Biodiversity is fundamental for our life on Earth: it includes a whole variety of animals, plants, and microorganisms. It’s the key to the productivity of any ecosystem, both the natural ones and the agricultural ones.
The consequences of losing biodiveristy
What will happen to our planet if we lose biodiversity?
To lose biodiversity means to roll down in the deep, into a planet with little to no life: natural disasters, that are happening with more frequency every year, the ongoing problem of the scarcity of water and food insecurity are all strictly connected to the loss of biodiversity, and we will have to face many challenges in the near future.
Every species on the planet has its role in its ecosystem and the equilibrium is very insecure, as it is based on the life itself is a species go extinct, the whole ecosystem is ruined.
Today biodiversity is under a severe threat: nature has been forgotten, as capital became the reason that moved the economy.
The FAO report
In 2020 the F.A.O. (Food and Agriculture Organization, UN) released a report on the status of biodiversity on the Earth, that was signed by 300 scientists. Right under us lives one-quarter of all the animal species, that most of the time are forgotten but are essential to our life: they produce fundamentals nutrients that are used by vegetables and fruit to grow.
The uncontrolled use and abuse of fertilizers and pesticides are among the most dangerous damages that humans are perpetrating towards nature and biodiversity. The pollution and contamination of land and water must be reduced and stopped, otherwise we are going to lose biodiversity and the life that we know.
As the FAO stated, in the last 100 years the 75% of all agricultural plant species have disappeared: a huge loss in biodiversity, caused by the ongoing use of just a selection of plant species, cultivated on soils and lands that keep expanding, damaging all the natural species.
Biodiversity and the mass extinction of seeds
There is another damage inflicted to biodiversity, that is less known: the seeds.

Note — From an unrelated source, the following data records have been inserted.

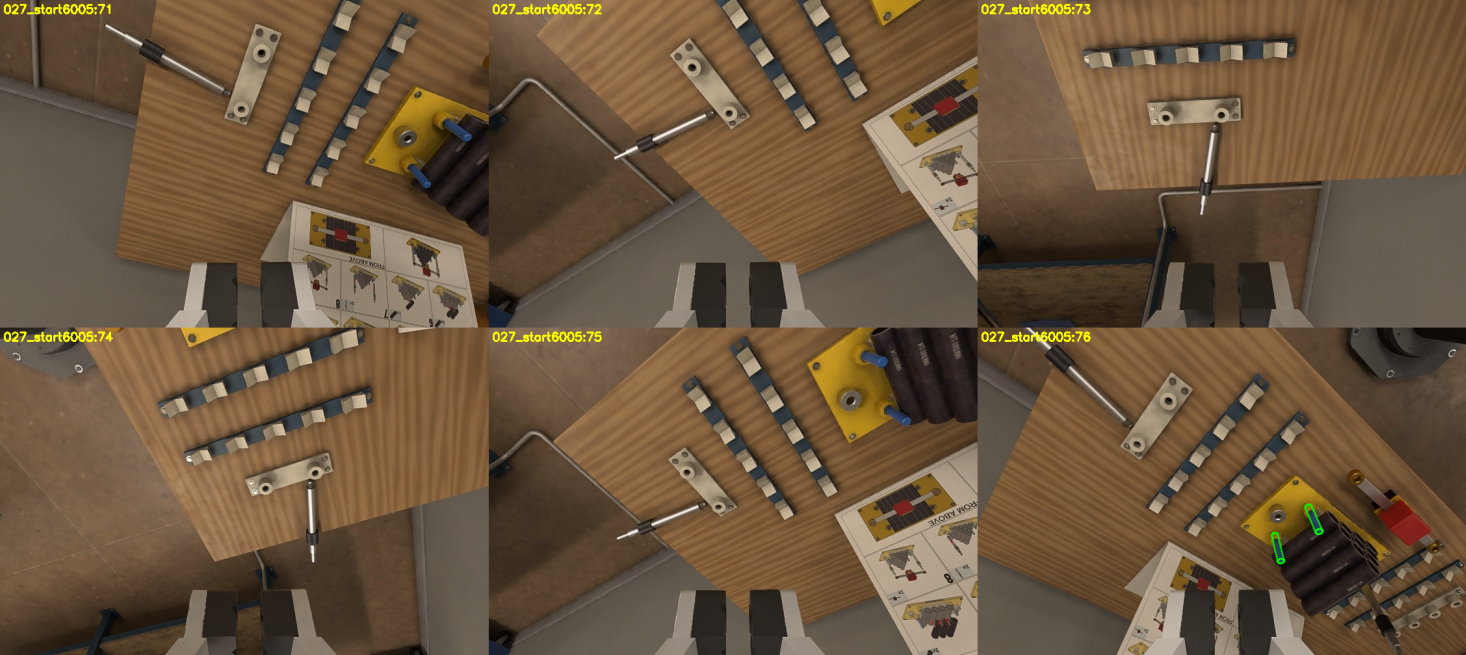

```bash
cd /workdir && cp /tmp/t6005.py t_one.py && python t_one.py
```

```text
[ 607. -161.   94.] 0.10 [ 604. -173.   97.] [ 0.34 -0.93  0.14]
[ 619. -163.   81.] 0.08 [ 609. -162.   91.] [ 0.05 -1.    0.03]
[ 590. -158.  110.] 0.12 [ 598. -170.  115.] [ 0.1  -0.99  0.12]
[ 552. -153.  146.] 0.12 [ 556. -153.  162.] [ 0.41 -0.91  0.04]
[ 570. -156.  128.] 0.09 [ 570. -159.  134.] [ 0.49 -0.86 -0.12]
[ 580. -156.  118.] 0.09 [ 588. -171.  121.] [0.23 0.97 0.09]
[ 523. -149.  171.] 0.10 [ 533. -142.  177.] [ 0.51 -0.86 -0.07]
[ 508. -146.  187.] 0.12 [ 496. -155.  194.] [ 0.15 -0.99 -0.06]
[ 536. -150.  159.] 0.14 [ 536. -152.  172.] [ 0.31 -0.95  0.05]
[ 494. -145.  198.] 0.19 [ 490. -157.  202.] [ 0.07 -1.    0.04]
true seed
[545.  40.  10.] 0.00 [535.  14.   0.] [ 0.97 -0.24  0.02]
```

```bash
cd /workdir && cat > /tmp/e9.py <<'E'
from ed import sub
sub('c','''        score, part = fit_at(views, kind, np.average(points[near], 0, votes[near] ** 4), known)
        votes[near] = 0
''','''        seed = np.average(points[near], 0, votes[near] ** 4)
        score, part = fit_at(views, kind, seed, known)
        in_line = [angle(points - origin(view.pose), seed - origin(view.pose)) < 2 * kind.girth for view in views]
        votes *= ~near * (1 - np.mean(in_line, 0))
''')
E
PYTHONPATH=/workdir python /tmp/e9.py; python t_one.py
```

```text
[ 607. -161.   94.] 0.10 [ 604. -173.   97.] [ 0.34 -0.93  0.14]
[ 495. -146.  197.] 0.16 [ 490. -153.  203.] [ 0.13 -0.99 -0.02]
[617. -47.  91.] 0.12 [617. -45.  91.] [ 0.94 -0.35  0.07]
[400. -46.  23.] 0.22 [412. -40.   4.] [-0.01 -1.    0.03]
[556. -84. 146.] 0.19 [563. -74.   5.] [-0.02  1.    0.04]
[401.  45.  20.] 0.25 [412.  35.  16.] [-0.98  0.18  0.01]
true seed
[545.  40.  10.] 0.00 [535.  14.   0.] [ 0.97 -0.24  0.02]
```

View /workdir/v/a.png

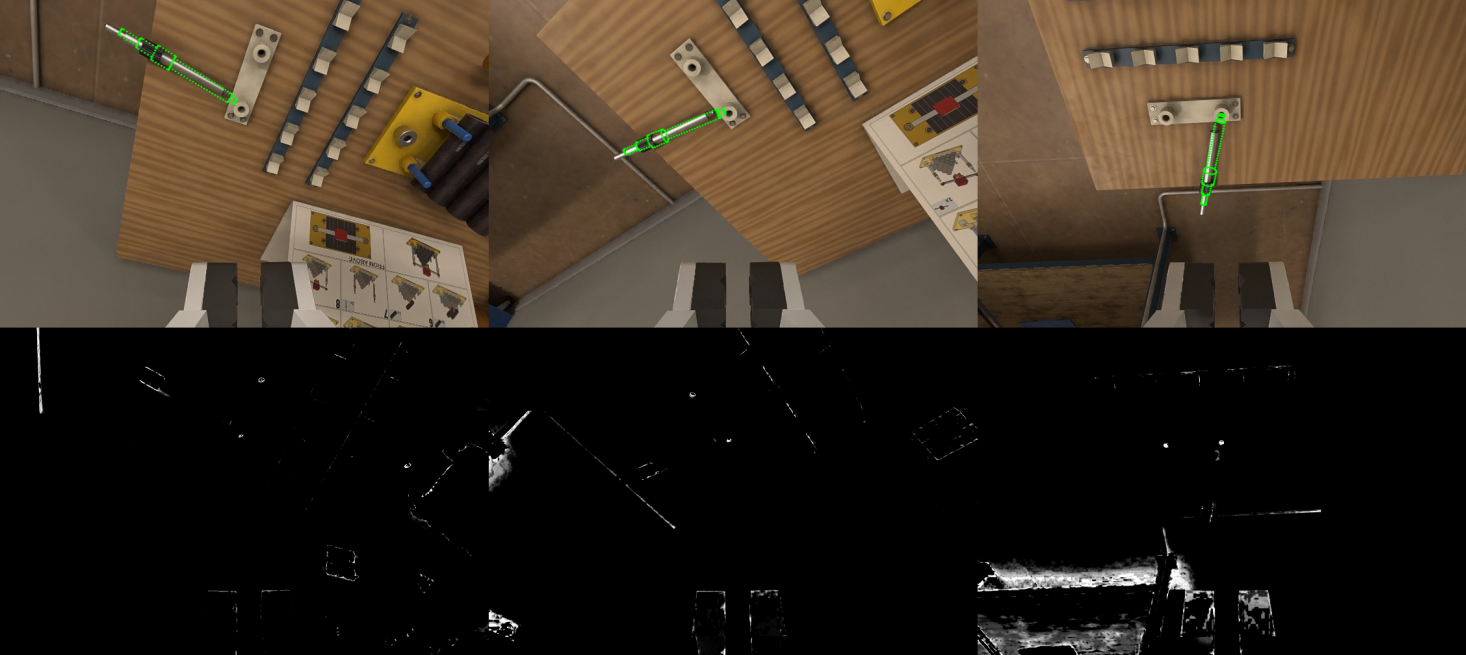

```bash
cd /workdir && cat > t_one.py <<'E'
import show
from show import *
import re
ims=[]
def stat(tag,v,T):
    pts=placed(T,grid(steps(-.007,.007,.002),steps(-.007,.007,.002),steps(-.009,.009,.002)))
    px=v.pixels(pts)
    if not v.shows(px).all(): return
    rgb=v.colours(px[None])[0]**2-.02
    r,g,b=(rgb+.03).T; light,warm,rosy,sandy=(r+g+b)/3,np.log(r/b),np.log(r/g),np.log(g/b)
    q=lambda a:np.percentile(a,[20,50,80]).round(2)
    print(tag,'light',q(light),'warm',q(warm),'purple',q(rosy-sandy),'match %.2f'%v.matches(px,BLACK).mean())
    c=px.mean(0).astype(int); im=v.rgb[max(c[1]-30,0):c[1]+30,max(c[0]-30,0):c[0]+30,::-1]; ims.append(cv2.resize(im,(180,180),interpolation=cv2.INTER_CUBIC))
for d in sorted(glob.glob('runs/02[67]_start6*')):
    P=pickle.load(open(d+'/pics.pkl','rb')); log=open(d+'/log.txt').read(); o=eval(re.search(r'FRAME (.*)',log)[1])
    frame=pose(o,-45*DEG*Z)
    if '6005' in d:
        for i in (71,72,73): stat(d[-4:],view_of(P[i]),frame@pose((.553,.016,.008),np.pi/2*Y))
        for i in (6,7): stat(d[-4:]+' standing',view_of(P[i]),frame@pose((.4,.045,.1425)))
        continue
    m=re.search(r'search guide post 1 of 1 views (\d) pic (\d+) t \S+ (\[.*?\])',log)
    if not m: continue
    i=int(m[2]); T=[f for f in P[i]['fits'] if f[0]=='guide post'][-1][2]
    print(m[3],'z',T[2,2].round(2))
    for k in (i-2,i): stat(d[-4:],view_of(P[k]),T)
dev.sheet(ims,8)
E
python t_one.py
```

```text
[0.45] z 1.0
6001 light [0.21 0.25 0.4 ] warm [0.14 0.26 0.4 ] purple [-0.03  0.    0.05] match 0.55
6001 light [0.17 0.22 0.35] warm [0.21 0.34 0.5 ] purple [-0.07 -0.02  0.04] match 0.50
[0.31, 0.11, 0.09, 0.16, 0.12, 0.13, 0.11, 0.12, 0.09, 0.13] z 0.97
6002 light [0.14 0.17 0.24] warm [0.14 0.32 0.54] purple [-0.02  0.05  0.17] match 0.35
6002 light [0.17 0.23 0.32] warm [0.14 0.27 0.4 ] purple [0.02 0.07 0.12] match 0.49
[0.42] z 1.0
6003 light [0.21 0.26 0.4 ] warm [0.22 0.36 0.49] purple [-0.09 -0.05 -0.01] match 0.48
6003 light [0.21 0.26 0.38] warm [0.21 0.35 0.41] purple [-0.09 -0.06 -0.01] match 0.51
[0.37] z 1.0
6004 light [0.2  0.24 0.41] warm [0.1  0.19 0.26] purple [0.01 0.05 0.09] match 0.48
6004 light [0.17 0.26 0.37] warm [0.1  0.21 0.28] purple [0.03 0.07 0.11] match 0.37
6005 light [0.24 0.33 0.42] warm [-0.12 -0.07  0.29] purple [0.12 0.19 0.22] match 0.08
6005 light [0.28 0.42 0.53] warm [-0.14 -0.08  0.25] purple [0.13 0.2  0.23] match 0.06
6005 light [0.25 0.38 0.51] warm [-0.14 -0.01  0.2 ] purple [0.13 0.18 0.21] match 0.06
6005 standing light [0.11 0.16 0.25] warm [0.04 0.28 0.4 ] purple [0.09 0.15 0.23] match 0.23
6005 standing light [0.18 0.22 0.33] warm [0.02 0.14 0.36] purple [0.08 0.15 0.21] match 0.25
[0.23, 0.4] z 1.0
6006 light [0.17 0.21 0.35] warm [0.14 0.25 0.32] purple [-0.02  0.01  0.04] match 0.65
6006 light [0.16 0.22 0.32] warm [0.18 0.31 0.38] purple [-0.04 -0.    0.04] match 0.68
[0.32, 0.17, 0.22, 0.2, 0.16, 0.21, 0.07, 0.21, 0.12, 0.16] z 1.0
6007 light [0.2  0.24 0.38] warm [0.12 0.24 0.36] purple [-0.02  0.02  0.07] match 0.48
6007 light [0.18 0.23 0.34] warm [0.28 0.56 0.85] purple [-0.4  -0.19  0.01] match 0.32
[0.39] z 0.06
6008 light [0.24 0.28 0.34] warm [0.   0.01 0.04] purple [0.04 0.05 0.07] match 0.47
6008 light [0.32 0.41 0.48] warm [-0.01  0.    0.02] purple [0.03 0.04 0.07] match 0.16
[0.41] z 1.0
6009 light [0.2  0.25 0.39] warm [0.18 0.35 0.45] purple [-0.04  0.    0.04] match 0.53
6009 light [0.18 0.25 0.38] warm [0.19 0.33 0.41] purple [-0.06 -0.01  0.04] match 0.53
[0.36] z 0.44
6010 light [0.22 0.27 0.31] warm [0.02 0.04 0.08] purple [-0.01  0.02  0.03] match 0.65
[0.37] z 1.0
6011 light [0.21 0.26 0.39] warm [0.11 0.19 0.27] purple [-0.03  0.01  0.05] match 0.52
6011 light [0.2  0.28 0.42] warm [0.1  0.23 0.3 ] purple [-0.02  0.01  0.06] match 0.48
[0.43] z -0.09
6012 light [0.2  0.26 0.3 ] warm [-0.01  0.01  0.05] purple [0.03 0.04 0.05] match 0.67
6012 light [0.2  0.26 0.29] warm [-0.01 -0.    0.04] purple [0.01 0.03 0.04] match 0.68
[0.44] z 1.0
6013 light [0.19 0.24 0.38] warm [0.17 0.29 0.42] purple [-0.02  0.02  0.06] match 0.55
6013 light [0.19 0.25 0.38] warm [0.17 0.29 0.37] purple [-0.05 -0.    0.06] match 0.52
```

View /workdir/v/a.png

The 60% of seeds sold around the world comes from 4 big companies, that are also the major producers of fertilizers and pesticides (pointless to say that the use of these two products is also damaging the health of humans).
The vast majority of the seeds can’t reproduce themselves or has a reproduction that is unstable and nonproductive: this system is harming nature, with the loss of natural plant species that would survive and produce even more, since they are in their natural ecosystem. This system is also harming humans: our health, our diet and our bodies.
Carlo Petrini, the founder of Slow Food, an international association that wants to protect the ecosystem, biodiversity and commit itself to promote quality and healthy food on every table around the world, stated that “seeds must be considered a common good, they are the foundation of our life, and they are essential for the survival of the Earth. To put our own existence in the hands of a few companies is wrong and very dangerous” and that the association aims to “give to farmers the possibility to produce in a sustainable way healthy seeds that can represent different territories and cultures”.
Biodiversity, plants and seeds: the variety of apples and carrots
Let’s do some practical examples on biodiversity: the variety of fruits and vegetables that we found at the store is just a little part of the whole variety that nature produces.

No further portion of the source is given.